Knowing the difference between keyword and subject searches:

n % CORRECT
PRETEST 660 85.3%
FINAL EXAM 253 98.0%

This specific item represents Spring 2005 students' highest achievement by far on the pre-test, as the majority (85.3%) of students were able to answer this item accurately. (The next highest performance was just 61.1% correct on a different pre-test item, and results went down from there.) Just the same, final exam scores still increased, showing modest yet positive student learning outcomes on this item.

Knowing what Boolean operators and truncation symbols are, and the effect they have on searches:

n % CORRECT
PRETEST 660 8.2%
FINAL EXAM 253 32.8%

Despite having grown up with the Internet and computers, the great majority of students could not accurately answer this pre-test item that relies on basic knowledge of how computer databases - from web search engines to library research databases and online catalogs - are searched. The final exam shows a dramatic increase in student learning on this item, though obviously an achievement rate of just 32.8% for all 253 students in this sample is not adequate. Course administrators will investigate why more students are not learning or retaining this specific item.

Able to correctly identify a standard citation:

n % CORRECT
PRETEST 660 9.2%
FINAL EXAM 253 56.1%

This is another item that obviously poses great challenges to students entering the course, as the great majority of them are not able to identify a standard citation on the first day of class. Knowing how to interpret citations leads directly to knowing how to access the described material. From these pre-test results, we can posit that most students would not only not know what they were looking at when retrieving such citations from a database, print bibliography, or the free web, but also would not know the next appropriate steps to take to attempt independently to find the item as these vary somewhat by citation type. There is a great positive jump in student learning outcomes seen in the final exam percentage correct, but again a success rate of only 56.1% of all 253 students is not adequate. This item will be addressed by course administrators, in the effort to increase the overall percentage of student learning and retention on this item.
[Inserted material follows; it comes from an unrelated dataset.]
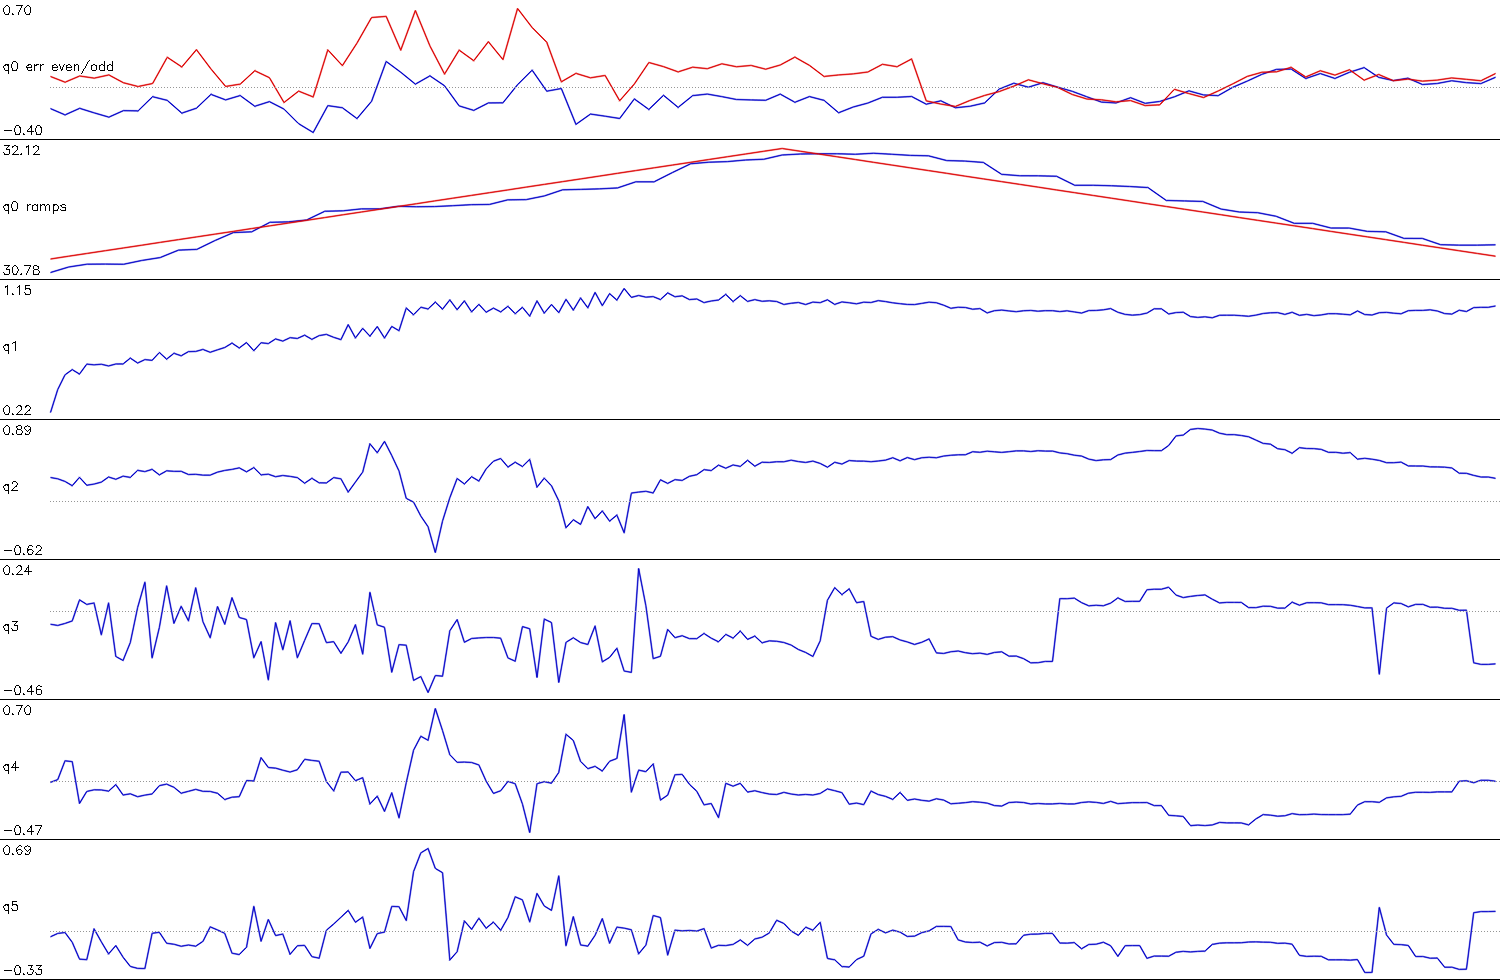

Able to identify paid advertisements in web search engine search results:

n % CORRECT
PRETEST 660 39.2%
FINAL EXAM 253 65.2%

Despite the fact that today's undergraduate students have grown up with computers and the web use, almost two-thirds of students did not know the difference between paid advertisements (that pay web search engines for prominent placement) and supposedly "relevant" search results. Students tended to answer uncritically that anything at the top of search results was relevant and credible. Again, there was strong improvement in the final exam scores and student learning outcomes.

Beyond Library 160, the Library has been strengthening its student learning assessment of other components of the Library's instruction program, including the individual class sessions taught by librarians. Training sessions to the library's teaching faculty have been presented on the topic of learning outcomes assessment; how to present assessment data in promotion and tenure portfolios; the student learning assessment underway in Library 160; a session on peer review of teaching will take place in Spring 2006. All of these efforts are focused on measuring student learning outcomes.